Distributed systems rarely fail one component at a time. Under heavy load, a single slow dependency can trigger a chain reaction that spreads across services — a pattern known as a failure cascade. This walkthrough compares two common ways for services to communicate, a synchronous remote procedure call (RPC) model and an asynchronous event-driven model, and shows in code how each behaves when downstream services slow down, overload or throw transient errors.

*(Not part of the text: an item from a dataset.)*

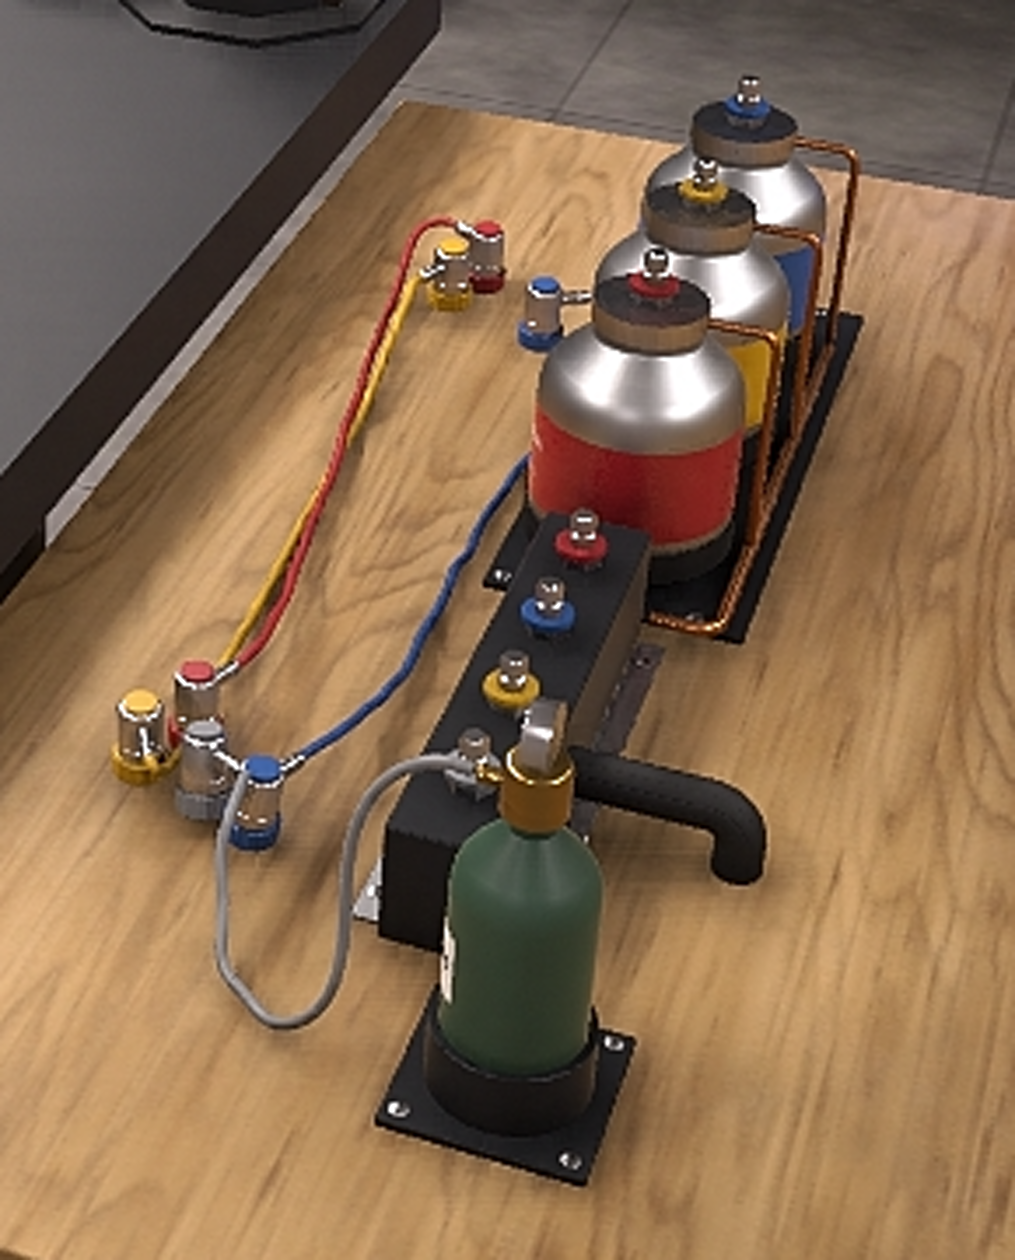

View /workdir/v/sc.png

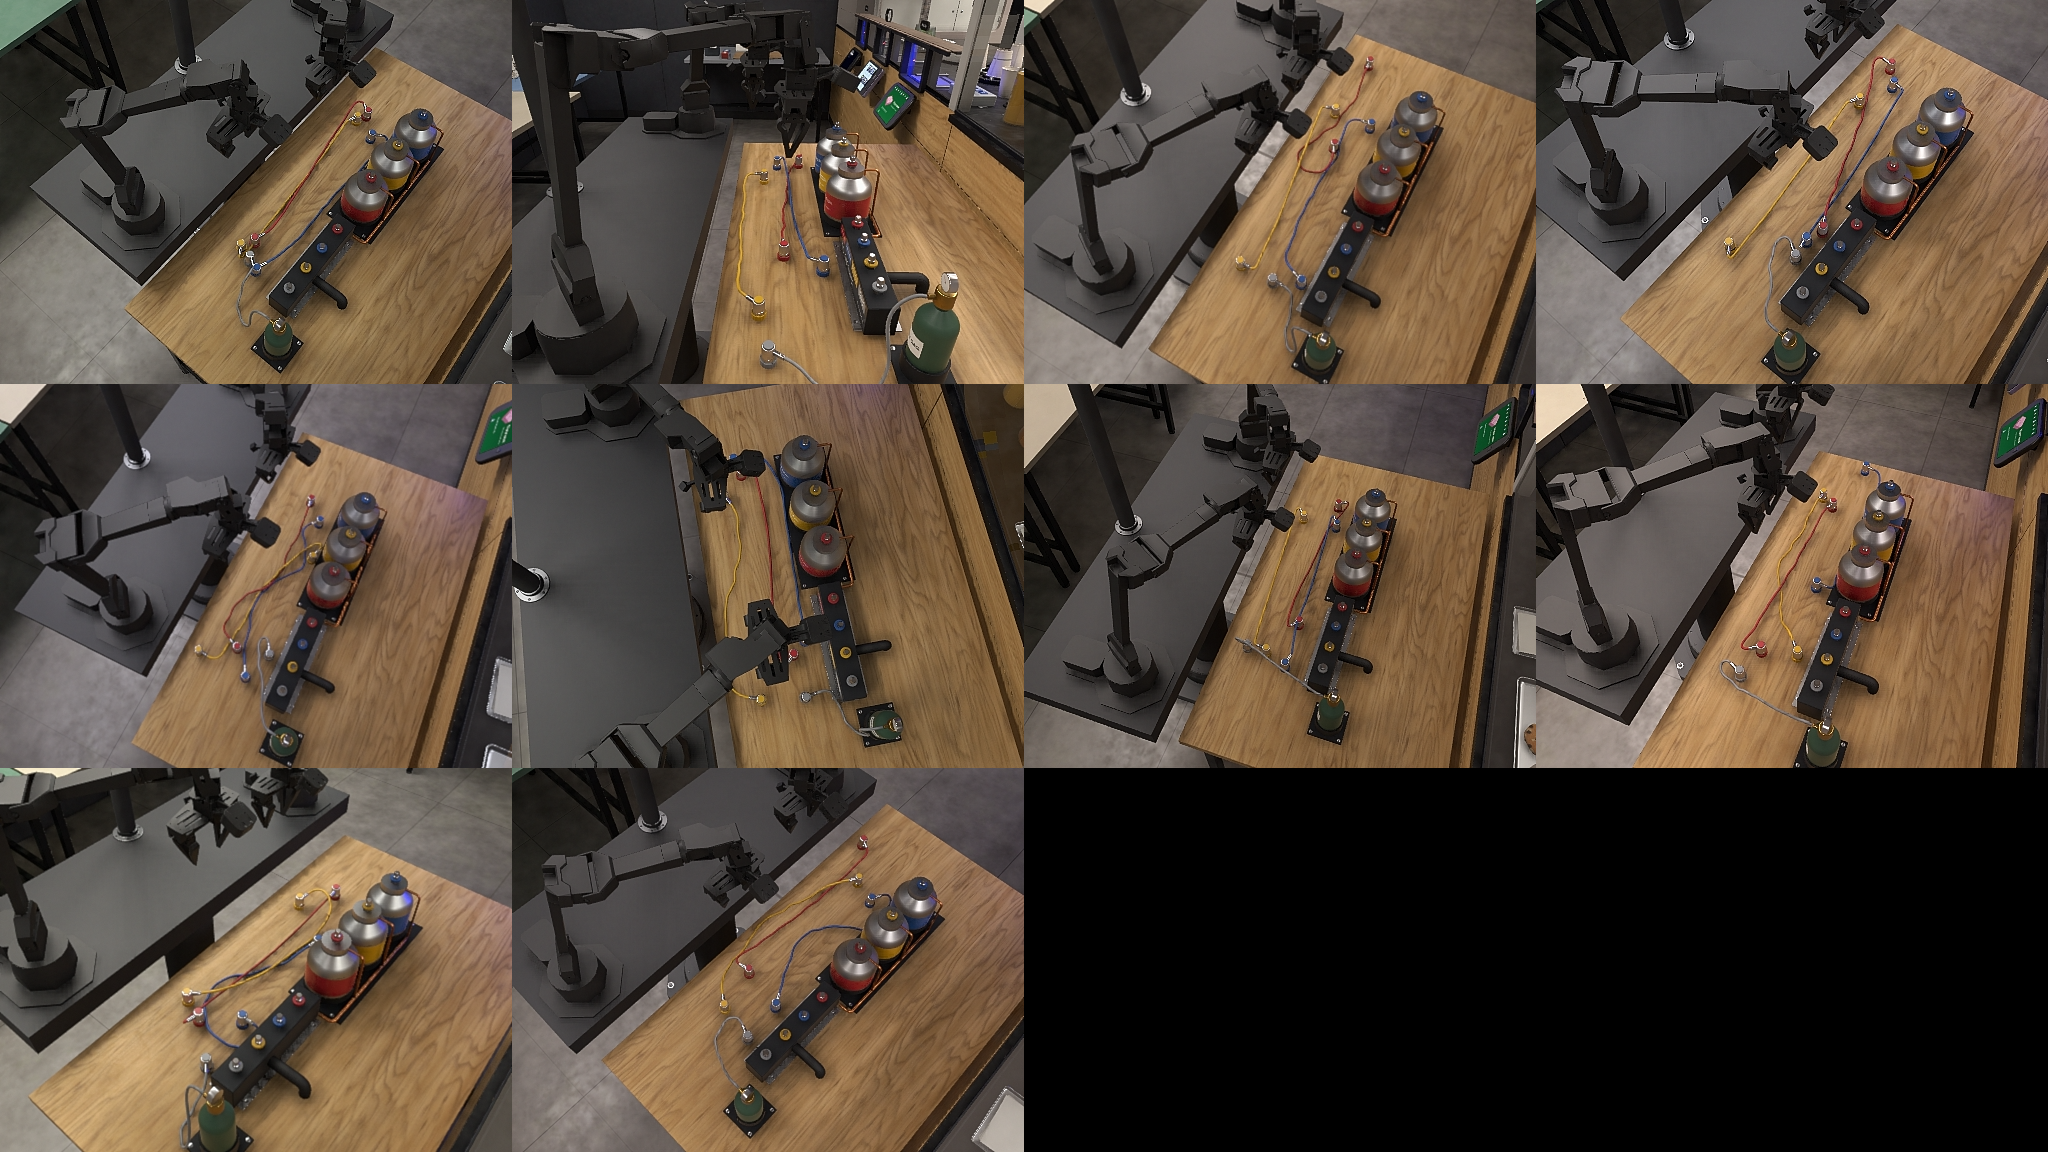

The comparison simulates downstream services with variable latency, overload conditions and intermittent failures, then drives both architectures with bursty traffic. By watching metrics such as tail latency, retries, failures and dead-letter queues, it becomes clear how tightly coupled RPC calls amplify failures and how event-driven designs trade immediate consistency for resilience. The focus throughout is on practical mechanisms — retries, exponential backoff, circuit breakers, bulkheads and queues — that engineers use to contain cascading failures in production. The full code is available on GitHub.

Shared utilities and metrics

The first step defines the common utilities and data structures used throughout: timing helpers, percentage calculations, and a metrics container that tracks latency, retries, failures and tail behaviour. This provides a consistent basis for measuring and comparing the two execution models.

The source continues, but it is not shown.